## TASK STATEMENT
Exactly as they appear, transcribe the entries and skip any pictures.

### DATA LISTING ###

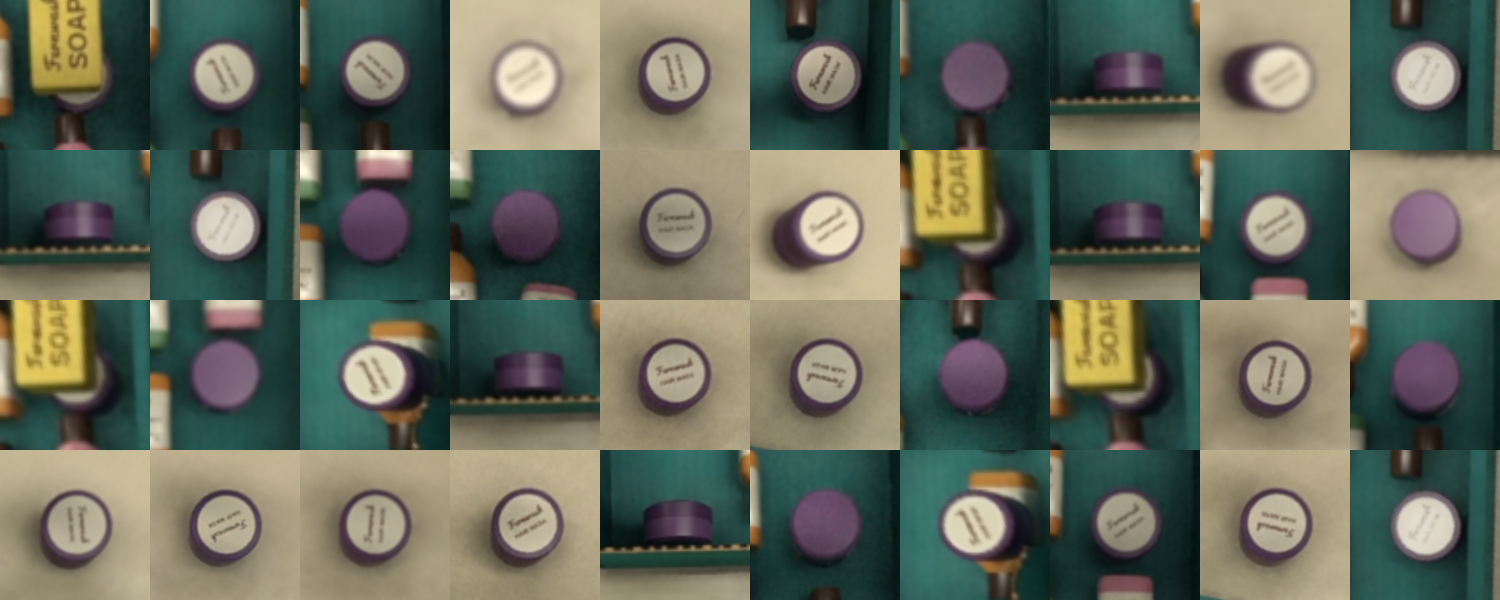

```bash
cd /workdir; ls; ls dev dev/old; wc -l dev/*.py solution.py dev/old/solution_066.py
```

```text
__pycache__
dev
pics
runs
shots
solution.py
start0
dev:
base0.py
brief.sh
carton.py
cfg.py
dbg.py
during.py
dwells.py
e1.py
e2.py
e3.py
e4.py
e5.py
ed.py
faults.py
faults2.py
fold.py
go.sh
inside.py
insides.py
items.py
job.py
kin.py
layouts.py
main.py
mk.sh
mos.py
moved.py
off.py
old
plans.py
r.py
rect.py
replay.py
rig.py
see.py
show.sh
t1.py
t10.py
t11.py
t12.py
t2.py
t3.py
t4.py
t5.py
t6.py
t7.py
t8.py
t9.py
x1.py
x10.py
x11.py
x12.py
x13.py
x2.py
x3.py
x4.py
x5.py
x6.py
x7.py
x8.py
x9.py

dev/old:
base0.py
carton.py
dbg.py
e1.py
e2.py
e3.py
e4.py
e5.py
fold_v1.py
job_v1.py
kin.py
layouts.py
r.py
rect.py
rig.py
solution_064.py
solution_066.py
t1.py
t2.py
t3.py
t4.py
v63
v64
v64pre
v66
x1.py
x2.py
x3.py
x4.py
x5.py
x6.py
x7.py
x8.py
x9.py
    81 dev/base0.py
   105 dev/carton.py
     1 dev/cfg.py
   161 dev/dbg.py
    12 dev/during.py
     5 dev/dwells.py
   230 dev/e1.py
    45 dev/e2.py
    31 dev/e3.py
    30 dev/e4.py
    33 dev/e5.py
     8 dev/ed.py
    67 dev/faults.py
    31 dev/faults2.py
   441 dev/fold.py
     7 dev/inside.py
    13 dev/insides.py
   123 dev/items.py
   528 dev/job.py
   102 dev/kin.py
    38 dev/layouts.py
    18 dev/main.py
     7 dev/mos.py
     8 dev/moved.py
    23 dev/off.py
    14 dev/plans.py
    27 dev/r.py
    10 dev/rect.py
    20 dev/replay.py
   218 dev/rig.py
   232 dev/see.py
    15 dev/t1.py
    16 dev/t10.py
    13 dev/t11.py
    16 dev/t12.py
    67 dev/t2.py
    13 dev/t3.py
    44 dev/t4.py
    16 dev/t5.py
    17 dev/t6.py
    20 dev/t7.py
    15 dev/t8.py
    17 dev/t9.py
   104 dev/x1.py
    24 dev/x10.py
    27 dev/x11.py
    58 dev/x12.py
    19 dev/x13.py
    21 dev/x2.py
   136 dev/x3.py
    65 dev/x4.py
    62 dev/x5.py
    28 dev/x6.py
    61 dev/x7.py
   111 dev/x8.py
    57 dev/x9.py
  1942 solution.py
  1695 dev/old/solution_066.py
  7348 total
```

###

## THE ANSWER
```bash
cd /workdir; ls; ls dev dev/old; wc -l dev/*.py solution.py dev/old/solution_066.py
```

```text
__pycache__
dev
pics
runs
shots
solution.py
start0
dev:
base0.py
brief.sh
carton.py
cfg.py
dbg.py
during.py
dwells.py
e1.py
e2.py
e3.py
e4.py
e5.py
ed.py
faults.py
faults2.py
fold.py
go.sh
inside.py
insides.py
items.py
job.py
kin.py
layouts.py
main.py
mk.sh
mos.py
moved.py
off.py
old
plans.py
r.py
rect.py
replay.py
rig.py
see.py
show.sh
t1.py
t10.py
t11.py
t12.py
t2.py
t3.py
t4.py
t5.py
t6.py
t7.py
t8.py
t9.py
x1.py
x10.py
x11.py
x12.py
x13.py
x2.py
x3.py
x4.py
x5.py
x6.py
x7.py
x8.py
x9.py

dev/old:
base0.py
carton.py
dbg.py
e1.py
e2.py
e3.py
e4.py
e5.py
fold_v1.py
job_v1.py
kin.py
layouts.py
r.py
rect.py
rig.py
solution_064.py
solution_066.py
t1.py
t2.py
t3.py
t4.py
v63
v64
v64pre
v66
x1.py
x2.py
x3.py
x4.py
x5.py
x6.py
x7.py
x8.py
x9.py
    81 dev/base0.py
   105 dev/carton.py
     1 dev/cfg.py
   161 dev/dbg.py
    12 dev/during.py
     5 dev/dwells.py
   230 dev/e1.py
    45 dev/e2.py
    31 dev/e3.py
    30 dev/e4.py
    33 dev/e5.py
     8 dev/ed.py
    67 dev/faults.py
    31 dev/faults2.py
   441 dev/fold.py
     7 dev/inside.py
    13 dev/insides.py
   123 dev/items.py
   528 dev/job.py
   102 dev/kin.py
    38 dev/layouts.py
    18 dev/main.py
     7 dev/mos.py
     8 dev/moved.py
    23 dev/off.py
    14 dev/plans.py
    27 dev/r.py
    10 dev/rect.py
    20 dev/replay.py
   218 dev/rig.py
   232 dev/see.py
    15 dev/t1.py
    16 dev/t10.py
    13 dev/t11.py
    16 dev/t12.py
    67 dev/t2.py
    13 dev/t3.py
    44 dev/t4.py
    16 dev/t5.py
    17 dev/t6.py
    20 dev/t7.py
    15 dev/t8.py
    17 dev/t9.py
   104 dev/x1.py
    24 dev/x10.py
    27 dev/x11.py
    58 dev/x12.py
    19 dev/x13.py
    21 dev/x2.py
   136 dev/x3.py
    65 dev/x4.py
    62 dev/x5.py
    28 dev/x6.py
    61 dev/x7.py
   111 dev/x8.py
    57 dev/x9.py
  1942 solution.py
  1695 dev/old/solution_066.py
  7348 total
```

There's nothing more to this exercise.